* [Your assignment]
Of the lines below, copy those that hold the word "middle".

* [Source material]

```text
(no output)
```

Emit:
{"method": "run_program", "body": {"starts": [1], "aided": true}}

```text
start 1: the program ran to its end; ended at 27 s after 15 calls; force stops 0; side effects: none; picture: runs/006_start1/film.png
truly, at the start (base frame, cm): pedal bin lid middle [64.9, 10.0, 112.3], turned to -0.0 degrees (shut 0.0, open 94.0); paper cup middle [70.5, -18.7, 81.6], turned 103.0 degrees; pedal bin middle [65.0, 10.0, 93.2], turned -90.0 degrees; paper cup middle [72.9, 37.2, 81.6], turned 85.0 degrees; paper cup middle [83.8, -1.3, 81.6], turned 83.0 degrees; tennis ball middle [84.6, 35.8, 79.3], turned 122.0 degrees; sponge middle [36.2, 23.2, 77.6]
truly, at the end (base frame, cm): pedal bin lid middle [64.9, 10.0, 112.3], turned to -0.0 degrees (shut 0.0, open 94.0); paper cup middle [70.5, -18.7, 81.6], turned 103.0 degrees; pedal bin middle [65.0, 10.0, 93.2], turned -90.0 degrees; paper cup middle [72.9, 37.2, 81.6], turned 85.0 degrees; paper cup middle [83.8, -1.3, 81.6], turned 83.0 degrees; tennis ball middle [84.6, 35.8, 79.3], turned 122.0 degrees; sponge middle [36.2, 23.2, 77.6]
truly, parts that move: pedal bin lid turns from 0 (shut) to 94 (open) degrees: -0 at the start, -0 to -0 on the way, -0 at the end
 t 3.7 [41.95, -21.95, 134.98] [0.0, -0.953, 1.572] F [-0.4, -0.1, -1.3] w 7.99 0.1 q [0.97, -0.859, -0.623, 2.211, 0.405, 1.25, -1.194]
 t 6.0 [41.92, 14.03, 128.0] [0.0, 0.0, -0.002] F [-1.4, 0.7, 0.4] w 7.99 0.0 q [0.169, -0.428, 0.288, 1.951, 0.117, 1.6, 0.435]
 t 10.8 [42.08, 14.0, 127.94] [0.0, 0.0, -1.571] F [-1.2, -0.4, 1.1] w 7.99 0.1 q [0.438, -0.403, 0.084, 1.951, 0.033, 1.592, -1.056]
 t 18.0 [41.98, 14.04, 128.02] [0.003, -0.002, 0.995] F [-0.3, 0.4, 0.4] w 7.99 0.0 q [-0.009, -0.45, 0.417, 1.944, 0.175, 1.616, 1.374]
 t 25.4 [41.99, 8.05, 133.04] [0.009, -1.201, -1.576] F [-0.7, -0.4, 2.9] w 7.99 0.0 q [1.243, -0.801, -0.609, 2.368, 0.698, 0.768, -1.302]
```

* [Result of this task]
truly, at the start (base frame, cm): pedal bin lid middle [64.9, 10.0, 112.3], turned to -0.0 degrees (shut 0.0, open 94.0); paper cup middle [70.5, -18.7, 81.6], turned 103.0 degrees; pedal bin middle [65.0, 10.0, 93.2], turned -90.0 degrees; paper cup middle [72.9, 37.2, 81.6], turned 85.0 degrees; paper cup middle [83.8, -1.3, 81.6], turned 83.0 degrees; tennis ball middle [84.6, 35.8, 79.3], turned 122.0 degrees; sponge middle [36.2, 23.2, 77.6]
truly, at the end (base frame, cm): pedal bin lid middle [64.9, 10.0, 112.3], turned to -0.0 degrees (shut 0.0, open 94.0); paper cup middle [70.5, -18.7, 81.6], turned 103.0 degrees; pedal bin middle [65.0, 10.0, 93.2], turned -90.0 degrees; paper cup middle [72.9, 37.2, 81.6], turned 85.0 degrees; paper cup middle [83.8, -1.3, 81.6], turned 83.0 degrees; tennis ball middle [84.6, 35.8, 79.3], turned 122.0 degrees; sponge middle [36.2, 23.2, 77.6]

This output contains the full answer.